WisdomTree launched funds you can buy through a mobile app. Superstate and Apollo each add smaller but steady sums. Based on reports, these six names together make up most of the $6 billion milestone.

Tokenized AUM on @ethereum is at an all-time high

World’s biggest financial services firms & asset managers are tokenizing assets on Ethereum pic.twitter.com/5Xl4XXYQ3O

— Token Terminal📊(@tokenterminal) July 6, 2025

Adoption Speed Since Mid-2023

The climb didn’t happen in a day. Adoption started slowly around mid‑2023. It ROSE further in early 2024. Then by January 2025, the line on the stacked chart shot straight up.

That jump comes as BlackRock and Franklin Templeton pour in fresh tokens.

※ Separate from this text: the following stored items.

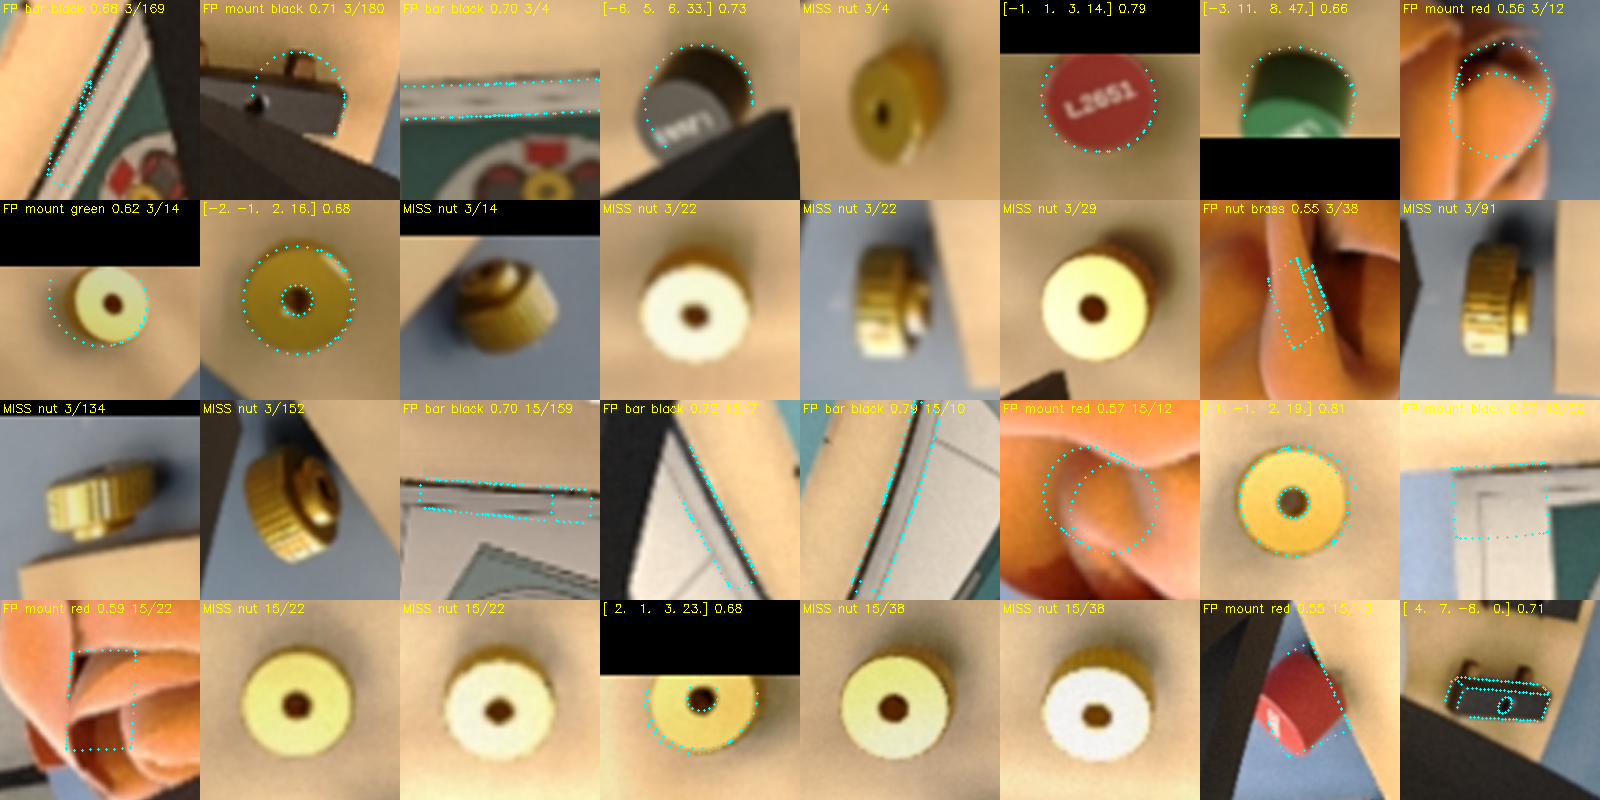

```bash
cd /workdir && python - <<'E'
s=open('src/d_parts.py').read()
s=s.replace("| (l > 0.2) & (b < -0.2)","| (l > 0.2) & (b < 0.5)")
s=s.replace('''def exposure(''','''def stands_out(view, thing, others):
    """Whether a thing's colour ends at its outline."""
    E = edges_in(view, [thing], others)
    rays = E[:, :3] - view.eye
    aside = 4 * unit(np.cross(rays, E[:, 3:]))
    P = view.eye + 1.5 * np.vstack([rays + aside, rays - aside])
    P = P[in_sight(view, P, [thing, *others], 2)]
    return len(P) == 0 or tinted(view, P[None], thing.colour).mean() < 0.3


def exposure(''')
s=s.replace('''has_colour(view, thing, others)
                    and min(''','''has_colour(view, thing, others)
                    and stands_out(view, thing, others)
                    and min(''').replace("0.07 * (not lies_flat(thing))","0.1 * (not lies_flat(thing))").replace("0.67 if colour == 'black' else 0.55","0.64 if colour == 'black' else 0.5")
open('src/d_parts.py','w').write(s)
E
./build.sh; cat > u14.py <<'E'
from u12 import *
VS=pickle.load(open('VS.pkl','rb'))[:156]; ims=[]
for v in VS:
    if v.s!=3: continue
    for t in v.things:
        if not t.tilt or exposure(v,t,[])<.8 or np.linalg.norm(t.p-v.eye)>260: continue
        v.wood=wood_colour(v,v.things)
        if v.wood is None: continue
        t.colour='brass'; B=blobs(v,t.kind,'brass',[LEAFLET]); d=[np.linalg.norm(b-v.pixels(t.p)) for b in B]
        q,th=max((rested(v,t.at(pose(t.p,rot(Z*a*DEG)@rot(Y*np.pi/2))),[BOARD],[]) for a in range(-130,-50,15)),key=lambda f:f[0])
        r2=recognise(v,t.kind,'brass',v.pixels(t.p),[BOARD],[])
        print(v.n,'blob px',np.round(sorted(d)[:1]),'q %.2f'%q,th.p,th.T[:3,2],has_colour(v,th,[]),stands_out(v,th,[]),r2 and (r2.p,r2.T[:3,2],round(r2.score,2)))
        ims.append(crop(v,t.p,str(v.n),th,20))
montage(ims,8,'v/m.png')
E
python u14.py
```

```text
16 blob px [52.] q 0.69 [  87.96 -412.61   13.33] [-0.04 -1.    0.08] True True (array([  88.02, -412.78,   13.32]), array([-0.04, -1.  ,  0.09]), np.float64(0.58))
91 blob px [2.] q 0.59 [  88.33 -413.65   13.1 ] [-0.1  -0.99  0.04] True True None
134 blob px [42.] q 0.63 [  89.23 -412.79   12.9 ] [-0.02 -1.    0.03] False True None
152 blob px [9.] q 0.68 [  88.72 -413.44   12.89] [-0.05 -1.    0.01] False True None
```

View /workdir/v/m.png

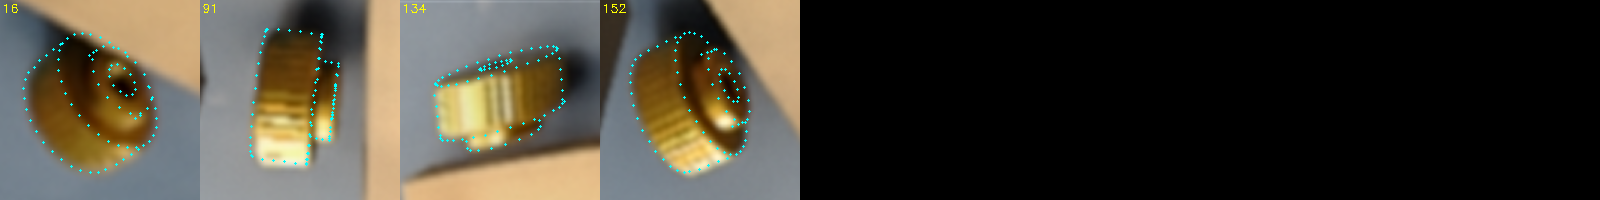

Faster trades and fewer middlemen are big draws. Trades that once took days can now settle in minutes or seconds. That kind of speed appeals to big investors, who want clarity and a clear audit trail.

This push into tokenized finance shows a shift in how big firms manage money. Ethereum still faces questions about scaling. If gas fees jump again, trading costs could rise sharply.

On Rules & New Fund Types

Regulators in the US, Europe and Asia have yet to set clear rules. A clampdown in one region might push firms toward other chains or private blockchains. Competition from Solana, Avalanche and new networks is already heating up.

With $6 billion on‑chain, tokenized assets are past the trial stage. More firms will likely join once rules firm up and scaling solutions roll out. Markets could see new fund types, cross‑border trades and on‑chain yield tools. For now, Ethereum holds the lead. Yet the next hurdles—fee pressure, rule making and rival chains—will test whether it can keep growing.